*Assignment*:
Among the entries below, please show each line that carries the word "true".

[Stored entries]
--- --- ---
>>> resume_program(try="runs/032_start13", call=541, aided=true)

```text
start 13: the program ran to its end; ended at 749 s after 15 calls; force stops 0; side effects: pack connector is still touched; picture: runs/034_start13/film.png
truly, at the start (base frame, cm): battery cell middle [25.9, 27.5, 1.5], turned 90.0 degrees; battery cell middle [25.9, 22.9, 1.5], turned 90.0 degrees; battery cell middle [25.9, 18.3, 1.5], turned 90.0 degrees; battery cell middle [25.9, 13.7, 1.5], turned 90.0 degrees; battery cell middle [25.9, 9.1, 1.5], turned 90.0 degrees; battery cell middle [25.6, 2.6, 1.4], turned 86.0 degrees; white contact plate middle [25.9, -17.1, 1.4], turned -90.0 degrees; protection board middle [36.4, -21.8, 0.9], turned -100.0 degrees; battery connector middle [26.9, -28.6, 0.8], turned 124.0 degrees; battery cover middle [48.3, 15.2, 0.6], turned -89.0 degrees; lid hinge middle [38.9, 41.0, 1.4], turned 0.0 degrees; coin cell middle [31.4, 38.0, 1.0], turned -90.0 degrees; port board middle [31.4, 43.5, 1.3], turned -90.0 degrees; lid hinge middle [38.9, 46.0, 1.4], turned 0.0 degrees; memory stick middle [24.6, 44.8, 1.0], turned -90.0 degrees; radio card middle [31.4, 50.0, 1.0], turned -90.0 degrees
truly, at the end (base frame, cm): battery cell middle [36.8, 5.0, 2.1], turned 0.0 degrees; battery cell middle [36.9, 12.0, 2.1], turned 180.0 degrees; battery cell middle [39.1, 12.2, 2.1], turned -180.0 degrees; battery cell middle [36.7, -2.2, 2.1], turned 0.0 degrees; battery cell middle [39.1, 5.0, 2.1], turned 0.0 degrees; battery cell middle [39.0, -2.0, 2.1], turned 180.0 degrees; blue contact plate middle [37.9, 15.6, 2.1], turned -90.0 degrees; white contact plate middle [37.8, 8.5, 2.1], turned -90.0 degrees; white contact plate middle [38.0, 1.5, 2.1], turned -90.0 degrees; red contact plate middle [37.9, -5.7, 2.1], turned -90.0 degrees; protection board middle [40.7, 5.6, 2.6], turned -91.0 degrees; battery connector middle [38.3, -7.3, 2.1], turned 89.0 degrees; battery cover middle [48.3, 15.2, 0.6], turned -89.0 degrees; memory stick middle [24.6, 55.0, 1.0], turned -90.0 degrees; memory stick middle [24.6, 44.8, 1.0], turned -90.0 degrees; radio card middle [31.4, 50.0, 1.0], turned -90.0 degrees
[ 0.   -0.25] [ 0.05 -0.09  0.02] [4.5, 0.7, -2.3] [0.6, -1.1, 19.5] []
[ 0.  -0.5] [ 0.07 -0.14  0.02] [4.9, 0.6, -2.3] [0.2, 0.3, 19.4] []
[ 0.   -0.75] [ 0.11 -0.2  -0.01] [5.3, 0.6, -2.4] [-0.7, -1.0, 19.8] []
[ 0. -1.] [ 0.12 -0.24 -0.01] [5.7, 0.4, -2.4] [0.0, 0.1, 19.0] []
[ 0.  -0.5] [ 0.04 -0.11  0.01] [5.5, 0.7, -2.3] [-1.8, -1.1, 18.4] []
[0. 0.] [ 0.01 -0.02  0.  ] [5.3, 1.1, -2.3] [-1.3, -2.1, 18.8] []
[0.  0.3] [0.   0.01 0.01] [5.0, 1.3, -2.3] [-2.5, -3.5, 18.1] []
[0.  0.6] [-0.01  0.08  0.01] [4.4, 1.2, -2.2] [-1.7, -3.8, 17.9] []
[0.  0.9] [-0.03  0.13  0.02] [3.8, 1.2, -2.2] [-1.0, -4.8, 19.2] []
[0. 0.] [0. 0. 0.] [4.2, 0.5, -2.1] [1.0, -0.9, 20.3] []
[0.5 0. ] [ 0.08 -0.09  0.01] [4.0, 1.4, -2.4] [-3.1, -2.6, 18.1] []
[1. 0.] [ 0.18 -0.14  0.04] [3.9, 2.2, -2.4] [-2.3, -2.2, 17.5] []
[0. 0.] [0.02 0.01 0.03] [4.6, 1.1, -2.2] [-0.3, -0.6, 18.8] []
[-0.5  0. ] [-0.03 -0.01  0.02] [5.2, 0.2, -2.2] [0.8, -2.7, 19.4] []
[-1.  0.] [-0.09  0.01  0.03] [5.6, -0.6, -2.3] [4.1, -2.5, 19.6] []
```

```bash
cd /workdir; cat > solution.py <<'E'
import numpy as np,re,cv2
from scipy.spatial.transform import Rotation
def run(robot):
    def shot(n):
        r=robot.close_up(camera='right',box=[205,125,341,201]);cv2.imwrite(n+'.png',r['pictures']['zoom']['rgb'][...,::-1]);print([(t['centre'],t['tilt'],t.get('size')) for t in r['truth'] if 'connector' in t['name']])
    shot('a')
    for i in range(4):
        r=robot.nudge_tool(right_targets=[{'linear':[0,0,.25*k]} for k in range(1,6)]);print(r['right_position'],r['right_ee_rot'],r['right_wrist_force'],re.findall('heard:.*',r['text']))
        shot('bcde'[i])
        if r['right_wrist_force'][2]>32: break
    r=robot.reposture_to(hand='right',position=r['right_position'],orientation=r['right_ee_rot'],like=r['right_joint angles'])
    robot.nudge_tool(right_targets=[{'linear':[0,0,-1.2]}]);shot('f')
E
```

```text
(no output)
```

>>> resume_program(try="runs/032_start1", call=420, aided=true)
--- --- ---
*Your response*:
>>> resume_program(try="runs/032_start13", call=541, aided=true)
>>> resume_program(try="runs/032_start1", call=420, aided=true)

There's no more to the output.